#1 08-27-2012 3:33 am

TheAdamSwanson
From: Illinois
Registered: 01-10-2011
Posts: 13

RoofTop-Scene August Entry

LAST MINUTE BAGH!
Well after some rig fixes and transitioning myself into Maya for the first time, and after 5-8 hours of work I think I have a solid base to build some nicer animation off of.

I'm still learning the rendering of the program, and the best I can throw at you guys right now is a playblast with no audio. Will be looking up some render info tomorrow. But I hope you all have the audio carved onto your brain by now, and none-the-less, please critique the animation itself.

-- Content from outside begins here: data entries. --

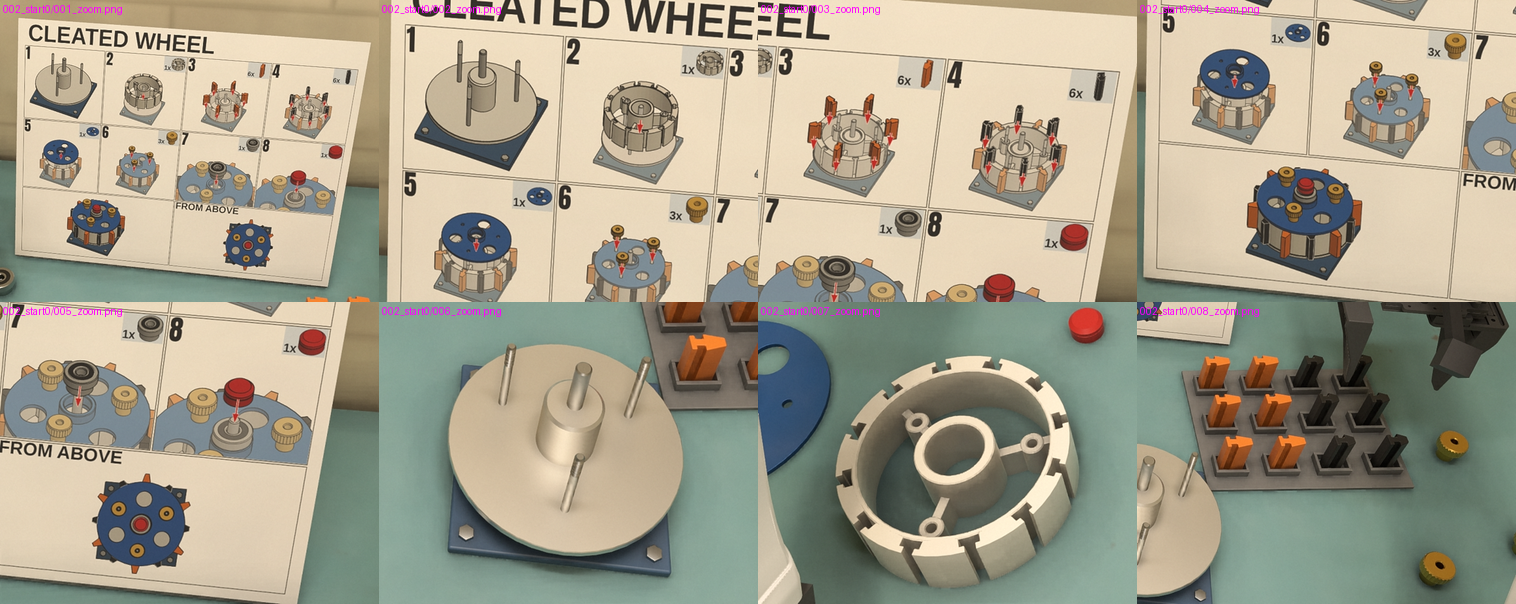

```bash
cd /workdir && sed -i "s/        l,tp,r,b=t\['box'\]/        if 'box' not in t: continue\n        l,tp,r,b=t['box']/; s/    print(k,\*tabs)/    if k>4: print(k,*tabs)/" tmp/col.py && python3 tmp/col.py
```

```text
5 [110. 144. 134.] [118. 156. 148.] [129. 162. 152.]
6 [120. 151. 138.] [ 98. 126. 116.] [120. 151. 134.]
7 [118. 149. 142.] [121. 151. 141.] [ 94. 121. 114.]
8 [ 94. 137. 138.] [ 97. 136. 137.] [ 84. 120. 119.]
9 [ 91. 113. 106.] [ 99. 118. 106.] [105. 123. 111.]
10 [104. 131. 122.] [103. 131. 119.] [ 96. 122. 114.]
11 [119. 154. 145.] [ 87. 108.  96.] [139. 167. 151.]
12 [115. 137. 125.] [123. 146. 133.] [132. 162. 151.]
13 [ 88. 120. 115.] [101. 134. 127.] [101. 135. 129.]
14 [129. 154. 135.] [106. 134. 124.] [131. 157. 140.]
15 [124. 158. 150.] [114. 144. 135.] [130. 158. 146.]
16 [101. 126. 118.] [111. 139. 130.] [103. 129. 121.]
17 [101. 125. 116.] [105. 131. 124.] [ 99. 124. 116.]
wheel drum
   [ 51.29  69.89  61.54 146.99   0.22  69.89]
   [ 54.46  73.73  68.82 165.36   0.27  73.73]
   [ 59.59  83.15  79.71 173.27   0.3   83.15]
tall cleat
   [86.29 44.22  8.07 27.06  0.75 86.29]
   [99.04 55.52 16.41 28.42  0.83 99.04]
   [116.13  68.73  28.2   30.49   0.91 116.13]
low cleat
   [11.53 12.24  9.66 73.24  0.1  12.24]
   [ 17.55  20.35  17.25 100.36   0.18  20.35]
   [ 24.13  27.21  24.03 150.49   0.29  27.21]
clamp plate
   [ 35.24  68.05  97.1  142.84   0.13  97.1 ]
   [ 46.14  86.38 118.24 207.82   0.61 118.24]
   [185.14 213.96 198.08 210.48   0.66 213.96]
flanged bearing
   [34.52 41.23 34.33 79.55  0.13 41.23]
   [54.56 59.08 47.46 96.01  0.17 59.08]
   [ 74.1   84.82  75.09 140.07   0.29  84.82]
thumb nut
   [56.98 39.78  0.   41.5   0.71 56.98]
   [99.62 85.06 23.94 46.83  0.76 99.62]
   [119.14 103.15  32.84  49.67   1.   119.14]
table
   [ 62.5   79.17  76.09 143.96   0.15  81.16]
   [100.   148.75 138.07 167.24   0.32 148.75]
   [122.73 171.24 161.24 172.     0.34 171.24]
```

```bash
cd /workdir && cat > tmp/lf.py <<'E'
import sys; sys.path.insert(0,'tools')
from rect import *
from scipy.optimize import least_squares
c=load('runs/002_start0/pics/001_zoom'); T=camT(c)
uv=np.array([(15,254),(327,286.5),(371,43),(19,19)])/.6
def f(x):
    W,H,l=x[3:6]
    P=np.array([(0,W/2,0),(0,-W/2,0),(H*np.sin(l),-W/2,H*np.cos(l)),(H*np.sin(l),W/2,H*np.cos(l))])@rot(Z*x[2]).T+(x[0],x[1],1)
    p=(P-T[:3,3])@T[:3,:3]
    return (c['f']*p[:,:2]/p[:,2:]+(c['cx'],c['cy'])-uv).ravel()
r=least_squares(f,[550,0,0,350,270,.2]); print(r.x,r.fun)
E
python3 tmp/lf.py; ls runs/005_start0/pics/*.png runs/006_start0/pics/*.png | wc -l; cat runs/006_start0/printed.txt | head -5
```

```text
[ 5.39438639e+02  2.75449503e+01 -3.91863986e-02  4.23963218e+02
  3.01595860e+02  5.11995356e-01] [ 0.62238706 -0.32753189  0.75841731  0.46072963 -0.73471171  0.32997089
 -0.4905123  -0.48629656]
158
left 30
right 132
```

There are A LOT of errors I am already aware of. And here is where we start off: Nothing on the face, except the mouth and look-at and a few blinks, has been touched. So if he seems emotionless... he is.
I still need to push my poses, add more weight to the motions, and clean up his leg-motions.
The child will be animated soon. I don't expect to have more than some fidgeting and eyes responding to the Dialogue.
In addition, look-at needs to be calmed down a little bit, it's all over the place, the "Stars" hand motion need to be exaggerated, the "STAGE" lipsync needs to be lengthened, fix his ending face, and I need to think of something fitting for him to do with his body on the final Verse.

WITH all of those broad areas to address, if you guys have any specific points to focus on, I would love to hear. This is my first 11 second entry.

thankyou thankyou
I've got 4 Days!! GO!!! XD

The premis of my animation is a Father talking talking to his daughter out on the ledge of a rooftop at night over a beautiful Paris-like city.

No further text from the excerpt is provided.